There is a passage at the end of a recent Economist article about the debt problems faced by developing economies that suggests a more flexible form of financing is possible not only for countries, but regions, industries and even individual businesses (including the self-employed individual):
"...the IMF finds that most of the recent increase in emerging-market government debt has been due not to bigger primary budget deficits, but to large swings in exchange rates and interest rates. Emerging economies need to reduce their reliance on foreign-currency and short-term debt to make interest payments less volatile. Another interesting idea suggested by the IMF economists is that governments could issue bonds on which the interest payments would be linked to a country's growth rate: the faster the rate of growth, the higher would be the interest rate paid in any year. If growth slowed, interest payments would fall, providing a useful cushion in times of economic stress. It is an idea well worth further consideration."

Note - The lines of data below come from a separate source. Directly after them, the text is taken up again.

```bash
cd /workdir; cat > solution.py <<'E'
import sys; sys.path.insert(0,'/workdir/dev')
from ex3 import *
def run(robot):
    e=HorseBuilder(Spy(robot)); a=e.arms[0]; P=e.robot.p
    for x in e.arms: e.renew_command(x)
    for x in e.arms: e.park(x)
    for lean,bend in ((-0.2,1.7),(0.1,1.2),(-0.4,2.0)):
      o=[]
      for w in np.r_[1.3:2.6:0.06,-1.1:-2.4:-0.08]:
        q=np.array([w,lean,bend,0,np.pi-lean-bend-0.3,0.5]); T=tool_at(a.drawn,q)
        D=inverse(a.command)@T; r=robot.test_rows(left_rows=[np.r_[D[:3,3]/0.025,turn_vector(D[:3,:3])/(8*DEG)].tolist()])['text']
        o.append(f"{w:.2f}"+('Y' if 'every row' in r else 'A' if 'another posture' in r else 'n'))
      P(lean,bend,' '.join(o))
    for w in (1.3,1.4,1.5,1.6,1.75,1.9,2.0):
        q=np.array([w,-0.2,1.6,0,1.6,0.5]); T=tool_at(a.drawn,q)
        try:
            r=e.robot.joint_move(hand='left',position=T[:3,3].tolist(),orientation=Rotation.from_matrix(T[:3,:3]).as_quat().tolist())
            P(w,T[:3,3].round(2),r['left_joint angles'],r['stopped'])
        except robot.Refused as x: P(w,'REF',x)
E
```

The International Monetary Fund report referenced is available as a PDF here, for free. The notion of a variable interest system based on growth rates could be applied across a wide variety of economic situations. Consider, for example, financing of college educations, in which the economic value of a chosen major were later applied to the interest rates of student loans -- if a student chose a very risky major and the jobs vanished due to obsolescence, loans could be forgiven completely to facilitate a return to college to study a different area. Business that strived to clean up polluted sites could be financed based on the risk and reward to society, with lower rates if the work was not as profitable (or at all profitable). Society, since it provides the capital used in banking, can set these kinds of priorities and, as a result, emergent polities, groups who invest together and in one another to accomplish some social goal, can become a viable economic entity in an environment in which the cost of money is variable based on other factors than simple bottom-line economics.